The 43rd Indiana's regimental history tells of a Federal paymaster with over $175,000 in Greenbacks among those captured at Marks' Mills; the money fell into Confederate hands, and was supposedly used by Southern authorities in a futile attempt to purchase the freedom of Confederate prisoners confined in Chicago.

Cabell paid tribute to the courage and tenacity exhibited by his enemies during the battle. "Men," he wrote, "never fought better. They whipped the best infantry regiments that the enemy had—'old Veterans', as they were called... The killed and wounded of Cabell's Brigade shows how stubborn the enemy was, and how reluctantly they gave up the train." Neverthtless, the debacle at Marks' Mills is considered by some historians to be the worst defeat ever suffered by Federal forces west of the Mississippi.

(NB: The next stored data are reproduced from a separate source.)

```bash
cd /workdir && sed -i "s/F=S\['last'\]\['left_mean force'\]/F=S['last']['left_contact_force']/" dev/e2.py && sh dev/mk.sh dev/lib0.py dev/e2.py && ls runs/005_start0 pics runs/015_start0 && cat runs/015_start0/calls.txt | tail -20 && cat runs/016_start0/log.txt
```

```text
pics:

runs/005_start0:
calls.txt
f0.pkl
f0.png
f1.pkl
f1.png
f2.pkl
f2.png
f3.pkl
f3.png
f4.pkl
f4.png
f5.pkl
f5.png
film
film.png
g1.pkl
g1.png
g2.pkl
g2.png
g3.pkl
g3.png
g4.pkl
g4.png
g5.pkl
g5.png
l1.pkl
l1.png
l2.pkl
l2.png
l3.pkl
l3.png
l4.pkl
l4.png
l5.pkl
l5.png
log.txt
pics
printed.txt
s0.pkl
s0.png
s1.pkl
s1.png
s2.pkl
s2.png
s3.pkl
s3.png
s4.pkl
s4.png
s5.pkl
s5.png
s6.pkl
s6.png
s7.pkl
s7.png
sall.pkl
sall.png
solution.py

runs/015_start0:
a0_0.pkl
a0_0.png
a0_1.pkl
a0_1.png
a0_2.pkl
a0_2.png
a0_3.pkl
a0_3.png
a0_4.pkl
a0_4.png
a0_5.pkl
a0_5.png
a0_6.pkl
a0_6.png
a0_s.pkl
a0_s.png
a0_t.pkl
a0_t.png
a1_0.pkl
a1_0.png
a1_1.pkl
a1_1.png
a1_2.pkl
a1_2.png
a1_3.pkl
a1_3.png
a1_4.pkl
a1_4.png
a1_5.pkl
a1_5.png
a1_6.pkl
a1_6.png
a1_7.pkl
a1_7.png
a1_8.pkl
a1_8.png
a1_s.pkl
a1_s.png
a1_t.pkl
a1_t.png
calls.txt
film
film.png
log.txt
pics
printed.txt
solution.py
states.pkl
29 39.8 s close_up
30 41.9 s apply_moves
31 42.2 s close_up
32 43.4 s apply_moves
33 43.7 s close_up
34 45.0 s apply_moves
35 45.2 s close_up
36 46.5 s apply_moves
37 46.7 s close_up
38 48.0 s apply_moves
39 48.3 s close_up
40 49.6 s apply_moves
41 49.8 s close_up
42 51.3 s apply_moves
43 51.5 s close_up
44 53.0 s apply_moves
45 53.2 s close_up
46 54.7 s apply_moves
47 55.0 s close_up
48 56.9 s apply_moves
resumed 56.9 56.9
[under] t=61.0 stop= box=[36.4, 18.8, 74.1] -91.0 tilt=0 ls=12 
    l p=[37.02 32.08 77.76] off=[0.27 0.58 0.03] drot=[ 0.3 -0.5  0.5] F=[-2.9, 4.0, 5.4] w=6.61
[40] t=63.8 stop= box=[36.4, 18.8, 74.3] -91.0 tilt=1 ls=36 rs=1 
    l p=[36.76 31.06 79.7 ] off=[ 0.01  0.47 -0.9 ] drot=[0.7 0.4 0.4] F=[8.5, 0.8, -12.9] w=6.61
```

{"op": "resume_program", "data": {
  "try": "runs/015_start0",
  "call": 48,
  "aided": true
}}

Ironically, the disastrous defeat at Marks' Mills was credited with saving the remainder of Steele's army from annihilation. Fagan and Shelby had been ordered to get between Steele's force and its original base at Little Rock; had they done so, there is no question that their overwhelming numbers, combined with additional units advancing under their commander Kirby Smith, would have surrounded Steele and compelled his destruction or surrender. By disobeying General Smith's orders and engaging Drake's brigade at Marks' Mills, Shelby and Fagan caused a delay in the Rebel advance that proved to be just long enough for Steele to evacuate Camden and lead the battered remnants of his force to safety. Although Colonel Drake would later go on to a successful political career in his home state of Iowa, including winning the governorship of that state, the regimental historian of the 36th Iowa wrote that the men of the 43rd Indiana held him in extreme contempt long after the war, for "leading them straight into ambush by his dithering indecisiveness" at Marks' Mills.